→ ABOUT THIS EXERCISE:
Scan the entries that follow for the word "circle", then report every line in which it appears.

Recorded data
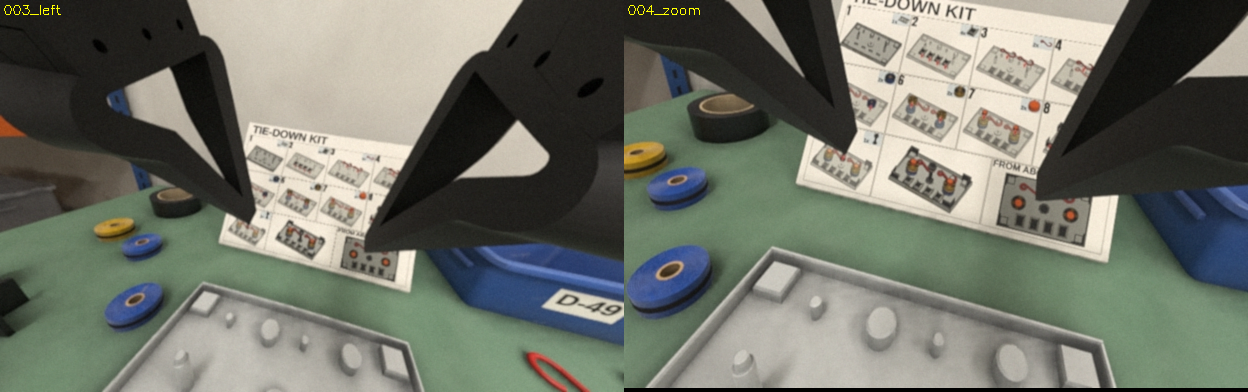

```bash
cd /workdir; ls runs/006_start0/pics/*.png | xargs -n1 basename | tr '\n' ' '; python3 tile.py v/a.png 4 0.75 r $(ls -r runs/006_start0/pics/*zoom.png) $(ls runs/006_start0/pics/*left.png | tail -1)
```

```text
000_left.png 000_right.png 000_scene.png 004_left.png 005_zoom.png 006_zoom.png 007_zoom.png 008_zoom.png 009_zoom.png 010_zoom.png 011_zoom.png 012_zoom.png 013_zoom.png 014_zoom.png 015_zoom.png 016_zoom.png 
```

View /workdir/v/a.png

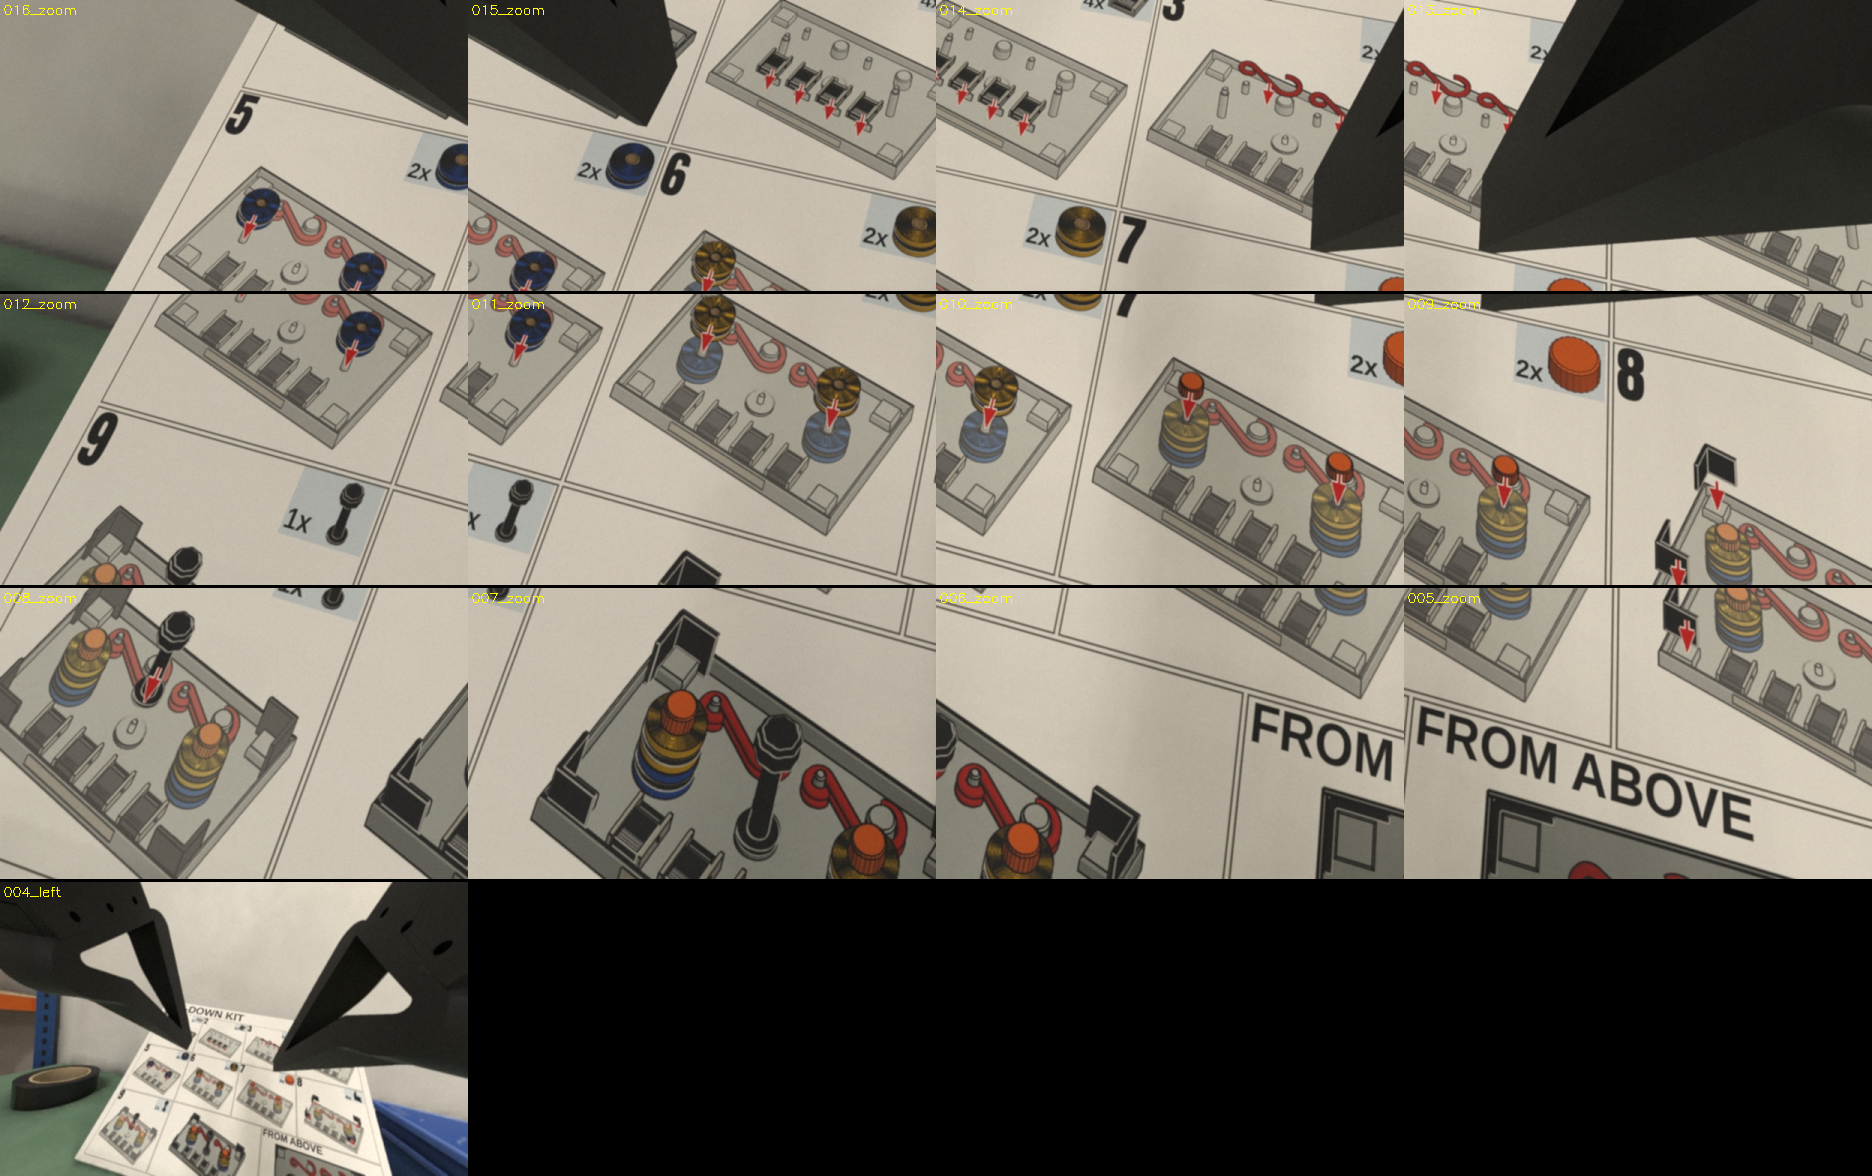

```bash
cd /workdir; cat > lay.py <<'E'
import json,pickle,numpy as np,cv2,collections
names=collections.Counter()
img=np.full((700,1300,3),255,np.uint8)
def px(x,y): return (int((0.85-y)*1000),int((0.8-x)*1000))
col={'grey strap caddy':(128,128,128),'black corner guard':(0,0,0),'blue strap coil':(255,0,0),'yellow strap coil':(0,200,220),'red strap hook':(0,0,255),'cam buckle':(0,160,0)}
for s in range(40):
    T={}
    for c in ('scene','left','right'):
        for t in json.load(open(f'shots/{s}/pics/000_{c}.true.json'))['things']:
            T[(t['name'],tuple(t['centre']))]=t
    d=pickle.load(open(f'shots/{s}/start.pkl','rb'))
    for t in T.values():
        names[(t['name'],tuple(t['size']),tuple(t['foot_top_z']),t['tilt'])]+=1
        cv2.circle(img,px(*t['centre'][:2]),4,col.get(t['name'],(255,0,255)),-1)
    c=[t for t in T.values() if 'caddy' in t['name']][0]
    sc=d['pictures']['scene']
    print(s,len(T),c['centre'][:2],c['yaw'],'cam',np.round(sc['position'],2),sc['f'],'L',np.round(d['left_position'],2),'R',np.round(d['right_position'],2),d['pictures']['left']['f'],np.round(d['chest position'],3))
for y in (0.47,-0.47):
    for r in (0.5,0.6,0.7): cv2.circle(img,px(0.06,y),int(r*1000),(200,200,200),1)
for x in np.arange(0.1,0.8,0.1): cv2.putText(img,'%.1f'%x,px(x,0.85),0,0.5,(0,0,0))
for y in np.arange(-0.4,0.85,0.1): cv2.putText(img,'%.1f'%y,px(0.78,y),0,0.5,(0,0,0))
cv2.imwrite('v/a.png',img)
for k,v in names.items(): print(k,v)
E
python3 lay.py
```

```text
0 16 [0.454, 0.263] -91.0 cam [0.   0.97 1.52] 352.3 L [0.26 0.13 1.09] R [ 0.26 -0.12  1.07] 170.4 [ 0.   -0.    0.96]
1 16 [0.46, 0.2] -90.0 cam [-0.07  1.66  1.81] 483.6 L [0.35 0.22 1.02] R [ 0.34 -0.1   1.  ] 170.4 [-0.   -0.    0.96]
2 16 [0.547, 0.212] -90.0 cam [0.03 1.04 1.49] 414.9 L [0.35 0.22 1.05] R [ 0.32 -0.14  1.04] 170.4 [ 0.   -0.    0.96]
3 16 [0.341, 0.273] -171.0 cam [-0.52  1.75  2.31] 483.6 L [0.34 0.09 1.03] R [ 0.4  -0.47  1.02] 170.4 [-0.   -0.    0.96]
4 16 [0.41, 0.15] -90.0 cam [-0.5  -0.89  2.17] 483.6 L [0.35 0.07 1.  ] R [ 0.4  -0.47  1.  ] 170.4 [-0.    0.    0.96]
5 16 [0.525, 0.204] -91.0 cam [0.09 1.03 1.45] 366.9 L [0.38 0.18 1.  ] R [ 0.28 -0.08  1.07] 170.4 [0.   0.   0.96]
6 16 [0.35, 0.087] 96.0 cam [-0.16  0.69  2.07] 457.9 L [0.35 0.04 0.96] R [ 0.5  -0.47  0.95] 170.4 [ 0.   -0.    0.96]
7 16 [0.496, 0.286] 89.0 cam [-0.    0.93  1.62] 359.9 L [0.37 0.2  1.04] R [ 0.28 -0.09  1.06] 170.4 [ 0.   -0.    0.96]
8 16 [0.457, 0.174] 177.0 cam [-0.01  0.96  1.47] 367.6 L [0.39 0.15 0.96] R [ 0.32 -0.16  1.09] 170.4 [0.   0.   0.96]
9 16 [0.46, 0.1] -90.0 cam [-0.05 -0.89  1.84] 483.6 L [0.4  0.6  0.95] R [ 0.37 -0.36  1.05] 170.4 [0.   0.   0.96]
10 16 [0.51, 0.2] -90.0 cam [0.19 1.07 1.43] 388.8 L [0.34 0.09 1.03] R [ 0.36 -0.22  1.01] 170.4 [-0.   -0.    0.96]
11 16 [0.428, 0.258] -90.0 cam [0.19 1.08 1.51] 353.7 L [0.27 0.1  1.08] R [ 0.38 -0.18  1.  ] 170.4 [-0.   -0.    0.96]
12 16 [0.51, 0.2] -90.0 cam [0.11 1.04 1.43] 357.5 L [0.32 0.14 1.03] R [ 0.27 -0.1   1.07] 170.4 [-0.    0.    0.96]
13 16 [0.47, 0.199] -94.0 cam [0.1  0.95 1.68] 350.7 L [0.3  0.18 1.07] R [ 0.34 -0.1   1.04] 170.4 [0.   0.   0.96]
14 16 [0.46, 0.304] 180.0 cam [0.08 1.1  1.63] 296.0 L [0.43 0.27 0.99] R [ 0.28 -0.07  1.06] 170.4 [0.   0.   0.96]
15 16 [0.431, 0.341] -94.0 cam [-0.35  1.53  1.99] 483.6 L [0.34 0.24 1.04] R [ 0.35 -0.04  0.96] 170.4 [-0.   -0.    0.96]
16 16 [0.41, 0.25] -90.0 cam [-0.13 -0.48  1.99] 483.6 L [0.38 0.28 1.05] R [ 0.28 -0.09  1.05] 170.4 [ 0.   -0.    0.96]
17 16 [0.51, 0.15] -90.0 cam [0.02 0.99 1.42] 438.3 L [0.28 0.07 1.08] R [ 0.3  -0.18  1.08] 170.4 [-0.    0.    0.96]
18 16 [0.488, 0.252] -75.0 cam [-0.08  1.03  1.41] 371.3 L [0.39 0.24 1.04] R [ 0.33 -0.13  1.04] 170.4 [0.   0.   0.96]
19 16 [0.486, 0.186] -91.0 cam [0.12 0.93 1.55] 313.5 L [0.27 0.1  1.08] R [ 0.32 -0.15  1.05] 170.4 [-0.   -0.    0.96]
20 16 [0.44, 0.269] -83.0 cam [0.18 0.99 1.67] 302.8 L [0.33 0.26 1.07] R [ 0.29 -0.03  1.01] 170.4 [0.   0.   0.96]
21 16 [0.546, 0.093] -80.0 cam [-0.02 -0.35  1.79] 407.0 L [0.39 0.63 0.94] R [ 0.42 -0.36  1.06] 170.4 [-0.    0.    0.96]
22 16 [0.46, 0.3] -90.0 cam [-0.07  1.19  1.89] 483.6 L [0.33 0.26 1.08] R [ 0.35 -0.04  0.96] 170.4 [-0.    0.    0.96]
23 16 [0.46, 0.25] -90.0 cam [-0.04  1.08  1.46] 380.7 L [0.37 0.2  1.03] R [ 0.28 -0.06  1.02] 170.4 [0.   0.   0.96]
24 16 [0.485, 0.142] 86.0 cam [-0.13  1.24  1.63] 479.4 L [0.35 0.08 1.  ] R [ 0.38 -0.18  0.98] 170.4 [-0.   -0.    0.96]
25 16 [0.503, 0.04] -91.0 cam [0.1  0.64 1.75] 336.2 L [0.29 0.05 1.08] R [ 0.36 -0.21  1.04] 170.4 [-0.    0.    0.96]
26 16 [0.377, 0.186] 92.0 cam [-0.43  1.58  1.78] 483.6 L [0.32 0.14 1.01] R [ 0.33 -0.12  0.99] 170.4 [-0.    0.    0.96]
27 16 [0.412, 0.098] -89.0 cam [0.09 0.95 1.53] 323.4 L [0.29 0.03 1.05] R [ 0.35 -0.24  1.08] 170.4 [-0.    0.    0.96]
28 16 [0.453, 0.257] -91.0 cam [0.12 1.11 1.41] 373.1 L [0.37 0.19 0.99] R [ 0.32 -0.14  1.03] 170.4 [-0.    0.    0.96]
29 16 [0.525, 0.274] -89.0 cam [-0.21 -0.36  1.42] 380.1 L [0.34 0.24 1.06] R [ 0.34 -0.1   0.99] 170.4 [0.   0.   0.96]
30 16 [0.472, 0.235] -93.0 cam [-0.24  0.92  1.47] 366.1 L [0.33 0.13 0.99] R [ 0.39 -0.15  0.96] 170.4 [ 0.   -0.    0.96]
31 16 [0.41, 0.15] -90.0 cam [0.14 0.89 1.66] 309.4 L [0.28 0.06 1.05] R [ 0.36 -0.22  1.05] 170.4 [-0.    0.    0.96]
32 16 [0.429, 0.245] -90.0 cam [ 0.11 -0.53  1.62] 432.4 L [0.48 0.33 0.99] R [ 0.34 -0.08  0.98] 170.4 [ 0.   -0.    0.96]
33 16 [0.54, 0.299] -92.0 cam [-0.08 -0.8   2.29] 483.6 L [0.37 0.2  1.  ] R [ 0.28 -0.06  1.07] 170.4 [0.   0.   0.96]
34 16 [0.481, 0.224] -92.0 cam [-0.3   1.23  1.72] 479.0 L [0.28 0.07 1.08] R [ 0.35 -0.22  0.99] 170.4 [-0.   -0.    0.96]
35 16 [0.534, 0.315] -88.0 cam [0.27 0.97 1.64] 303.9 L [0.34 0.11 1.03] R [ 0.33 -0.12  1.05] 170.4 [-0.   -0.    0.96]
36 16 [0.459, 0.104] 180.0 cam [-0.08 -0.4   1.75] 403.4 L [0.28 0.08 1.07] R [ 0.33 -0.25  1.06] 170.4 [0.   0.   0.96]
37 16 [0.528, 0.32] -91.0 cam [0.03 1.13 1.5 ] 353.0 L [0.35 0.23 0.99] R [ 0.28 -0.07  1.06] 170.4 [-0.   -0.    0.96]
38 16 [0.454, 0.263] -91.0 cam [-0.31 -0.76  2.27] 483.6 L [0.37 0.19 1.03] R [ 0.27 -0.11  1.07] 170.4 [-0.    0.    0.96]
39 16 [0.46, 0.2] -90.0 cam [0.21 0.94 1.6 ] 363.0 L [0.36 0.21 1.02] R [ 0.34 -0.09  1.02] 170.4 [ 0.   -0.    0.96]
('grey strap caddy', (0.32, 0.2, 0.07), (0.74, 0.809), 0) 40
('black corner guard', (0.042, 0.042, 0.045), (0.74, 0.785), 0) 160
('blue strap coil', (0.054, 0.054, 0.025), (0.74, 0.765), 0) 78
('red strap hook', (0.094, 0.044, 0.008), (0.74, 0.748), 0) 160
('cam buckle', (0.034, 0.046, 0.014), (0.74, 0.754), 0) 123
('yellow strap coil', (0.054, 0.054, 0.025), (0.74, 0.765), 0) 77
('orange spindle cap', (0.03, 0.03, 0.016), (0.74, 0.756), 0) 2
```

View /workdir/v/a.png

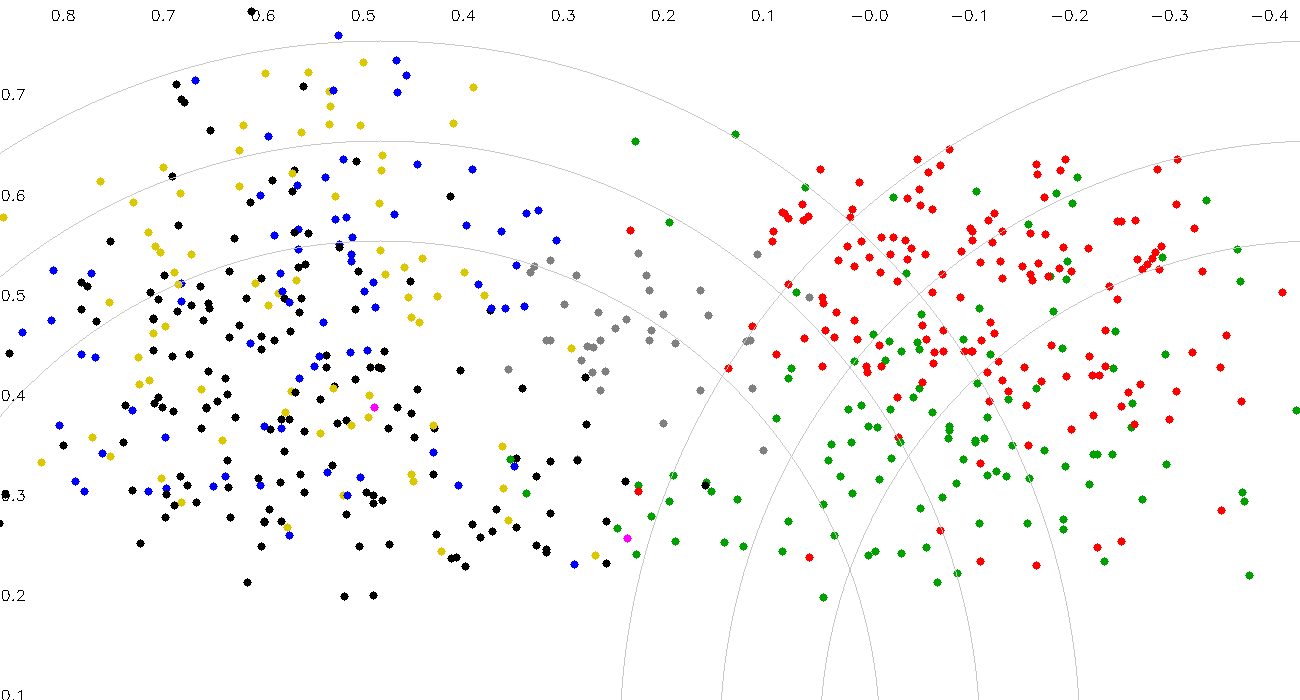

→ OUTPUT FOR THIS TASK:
        cv2.circle(img,px(*t['centre'][:2]),4,col.get(t['name'],(255,0,255)),-1)
    for r in (0.5,0.6,0.7): cv2.circle(img,px(0.06,y),int(r*1000),(200,200,200),1)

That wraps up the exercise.